High dimensional population balances for the growth of faceted crystals: Combining Monte Carlo integral estimates and the method of characteristics

Abstract

A numerical scheme is proposed for the solution of population balance equations that describe the growth of faceted crystals. Therefore, two issues are discussed. First, a numerical scheme for solution of high dimensional population balance equations is proposed. The scheme is based on Monte Carlo integration for the integral distribution properties (number, area, volume) combined with the method of characteristics. Samples’ points are initially obtained from an arbitrary probability distribution via the Metropolis–Hastings algorithm.
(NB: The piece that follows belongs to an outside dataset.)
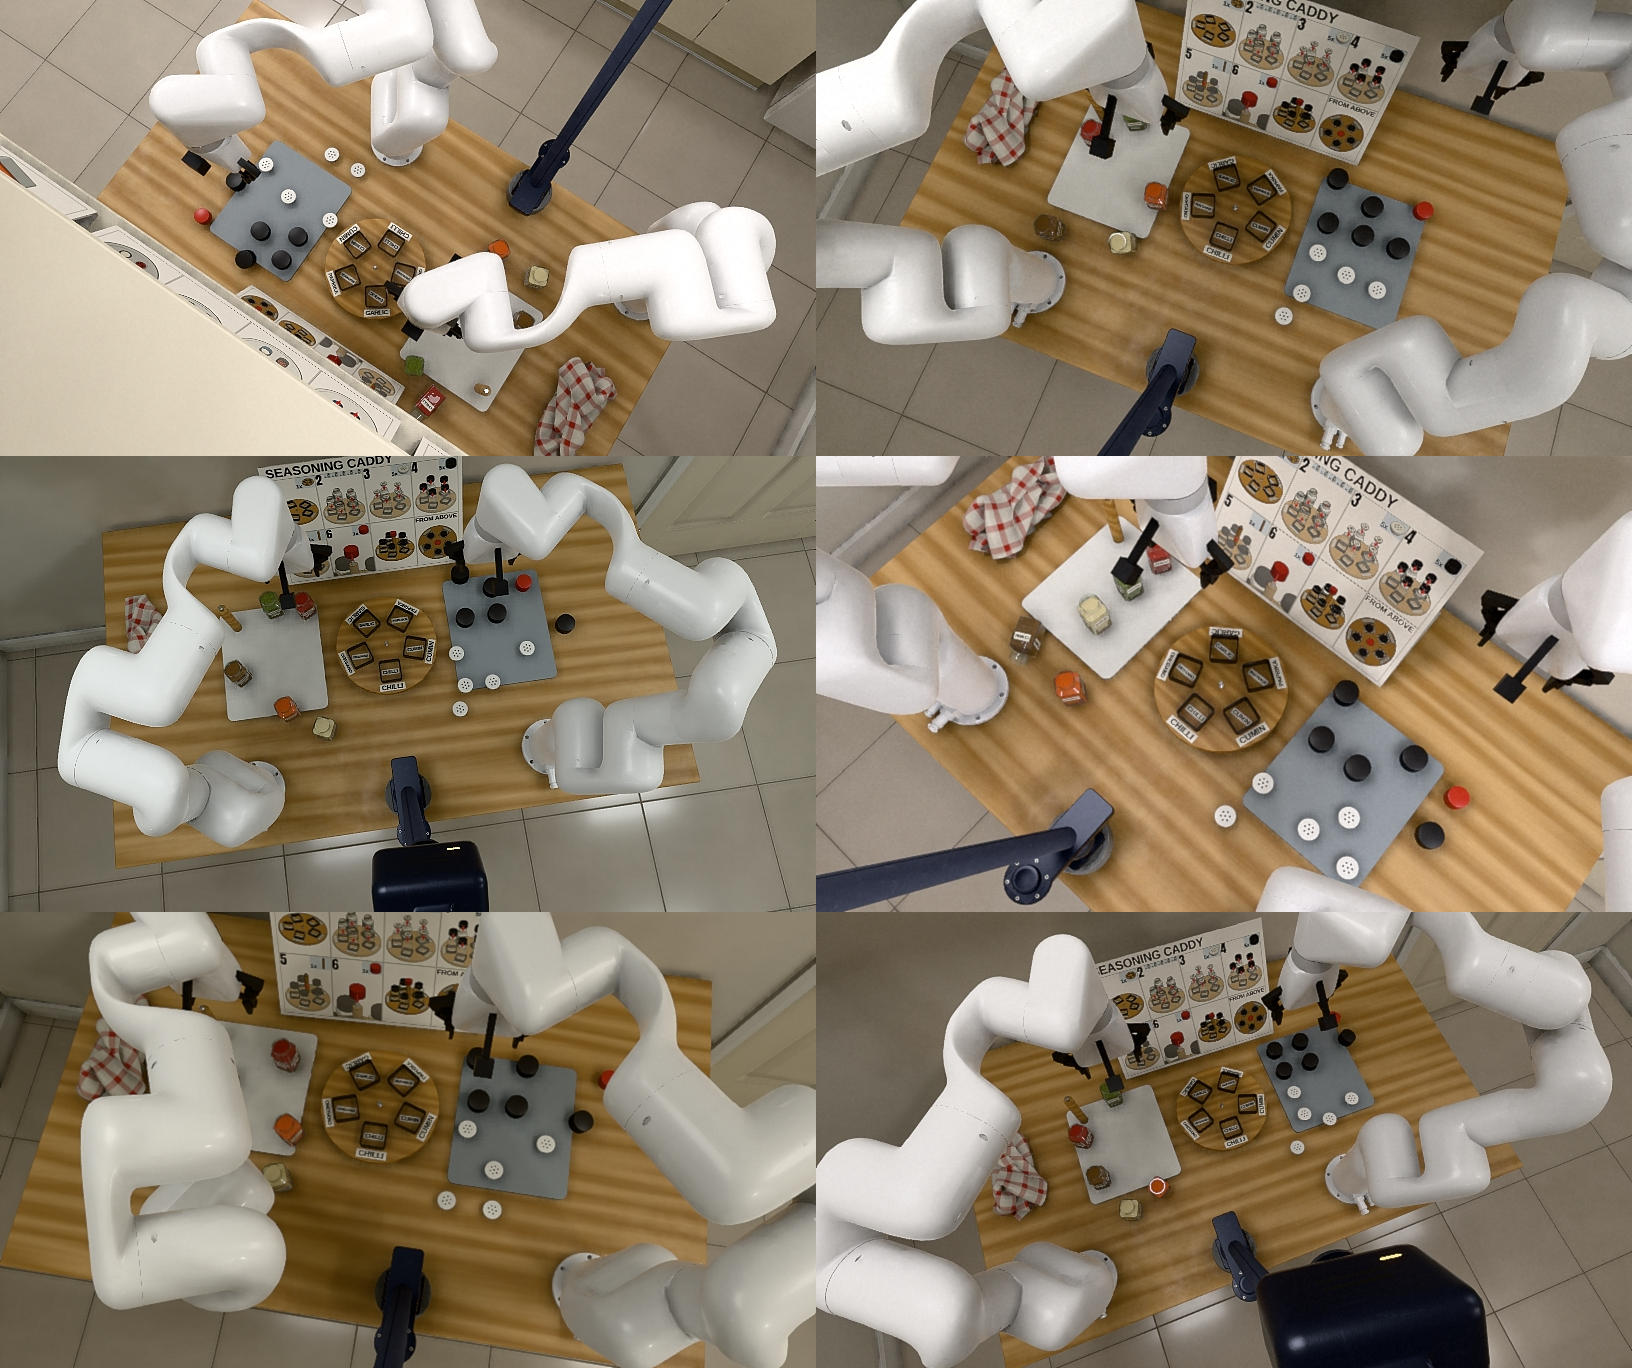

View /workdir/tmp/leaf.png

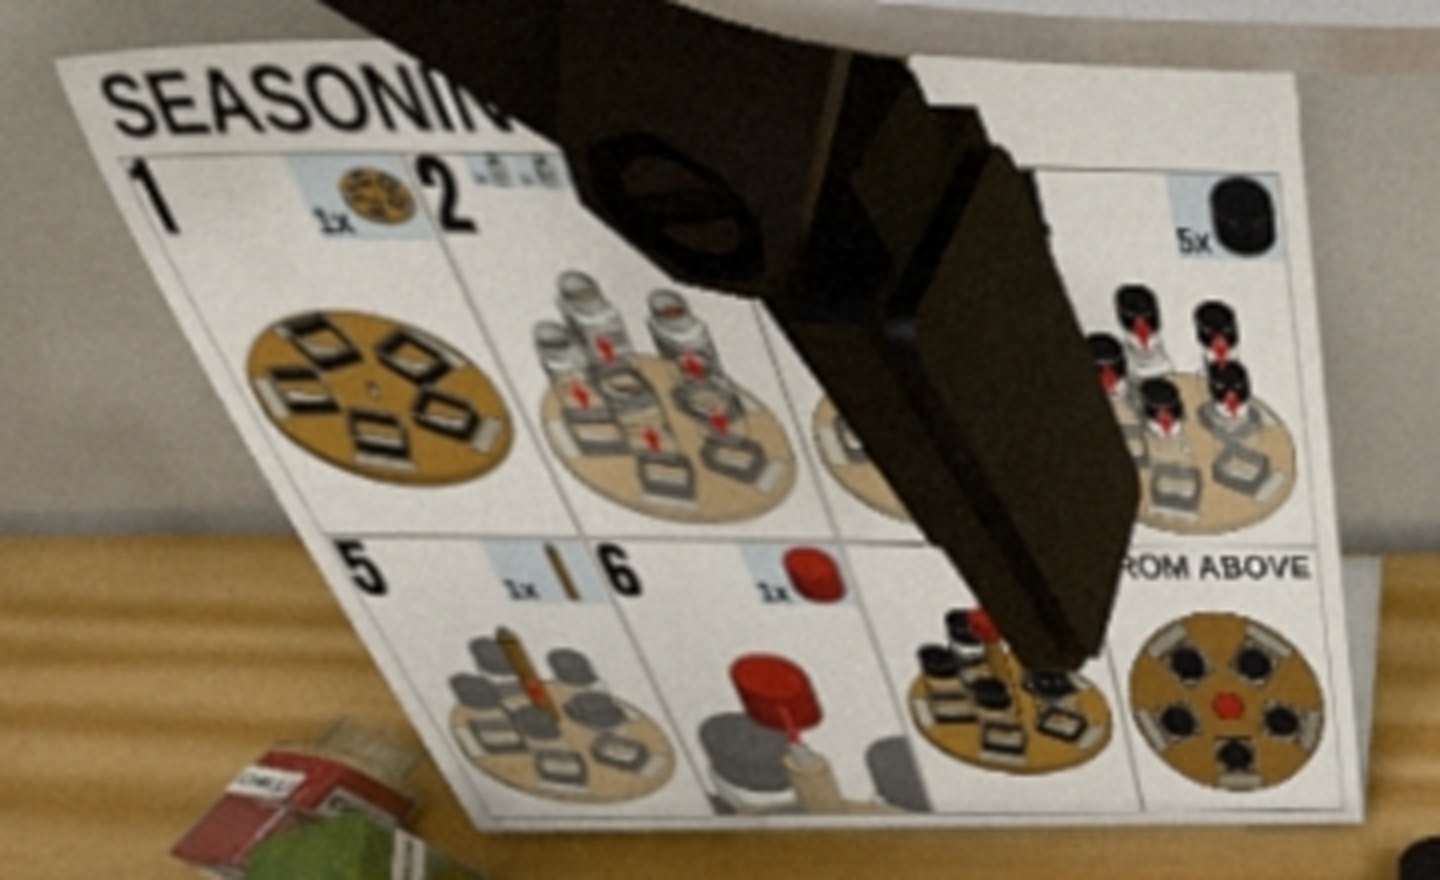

The evolution of these sample points is subsequently computed using the method of characteristics, while the sample points themselves are the basis of the Monte Carlo integration of the population to obtain e.g. total crystal volume to close the mass balance. The theoretical background of the Monte Carlo integration allows us to estimate the error introduced in the mass balance depending on a particular choice of sampling points. The effectiveness of the scheme is verified for an analytically solvable 3-dimensional population. That case study is also employed to demonstrate that an adequate choice of the probability distribution for the generation of the initial sample points can improve the accuracy without increasing the computational effort. The second issue that must simultaneously be considered comprises the disappearance of faces during growth. Such conditions create a constraint for each face distance, measured from a chosen origin, which, prior to the disappearance of that face, had freely evolved according to its growth rate. This constraint is defined for general faceted crystals, and a procedure is proposed to correct the growth rate so that the constraint can be maintained in dynamic simulations. The application of this procedure is demonstrated in a second case study that simulates a 7-dimensional population balance equation.